The PAP's team was re-sworn in Parliament a month later on 18 January 1993; Goh would continue to hold his premiership until 2004, and remained as MP for Marine Parade until his retirement in 2020. Teo Chee Hean left Marine Parade GRC to contest in the brand-new Pasir Ris GRC in the subsequent election until 2025, where he was the last MP in the team to retire.

===Subsequent elections===
Marine Parade's next electoral competition was in 2011, 19 years later, where the NSP challenged there. Similarly, the next by-election where SDP would be involved with was in 2016, with Chee facing against Murali Pillai in the seat of Bukit Batok SMC.

The WP would eventually contest Marine Parade GRC in 2015, 23 years later, which was led by former Non-constituency Member of Parliament Yee Jenn Jong, who previously contested Joo Chiat SMC in 2011, which was redrawn back into Marine Parade GRC in that election. However, they did not contest in the 2025 election citing limitation of resources and the extensive boundary changes of the constituency (among which Joo Chiat was redrawn into East Coast GRC), which resulted in Marine Parade GRC, now Marine Parade–Braddell Heights GRC, to become uncontested for the first time since 2006.

The next time a Group Representation Constituency witnessed a multi-cornered contest was in 2020, where a three-way race unfolded in Pasir Ris–Punggol GRC between the PAP, whose team coincidentally included Teo, the SDA, and the new Peoples Voice.
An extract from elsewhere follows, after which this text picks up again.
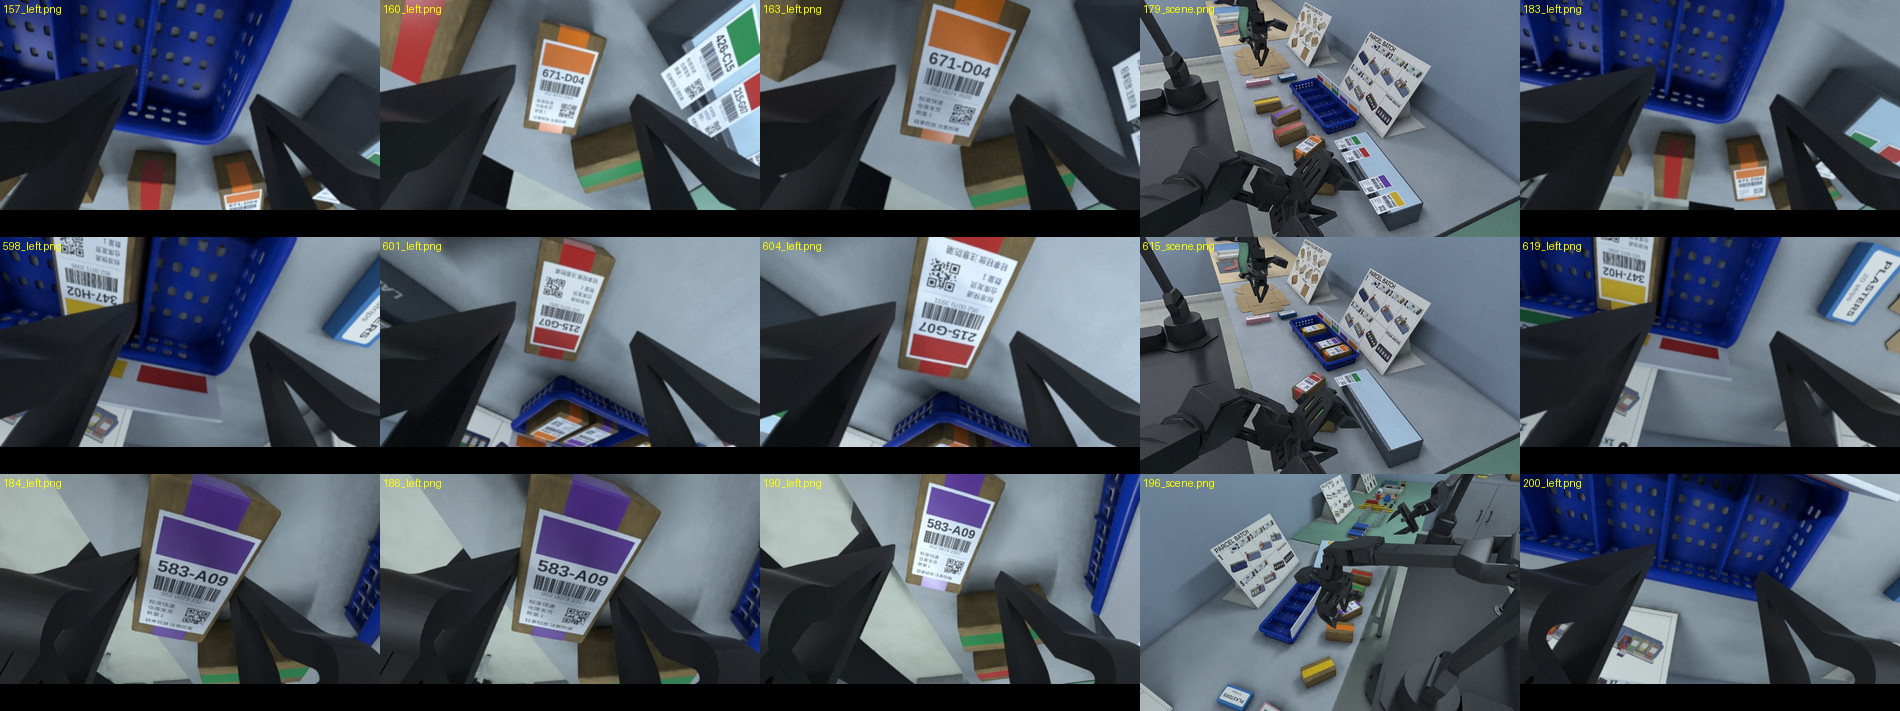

A similar four-cornered contest in a Group Representation Constituency would occur again 33 years later in the 2025 election where PAP, WP, NSP and the new People's Power Party (PPP) challenged Tampines GRC, and just like the 1992 by-election and the 2013 Punggol East by-election (the other instance of a four-cornered by-election contest), the two smaller parties (NSP and PPP in this case) had also forfeited their election deposits.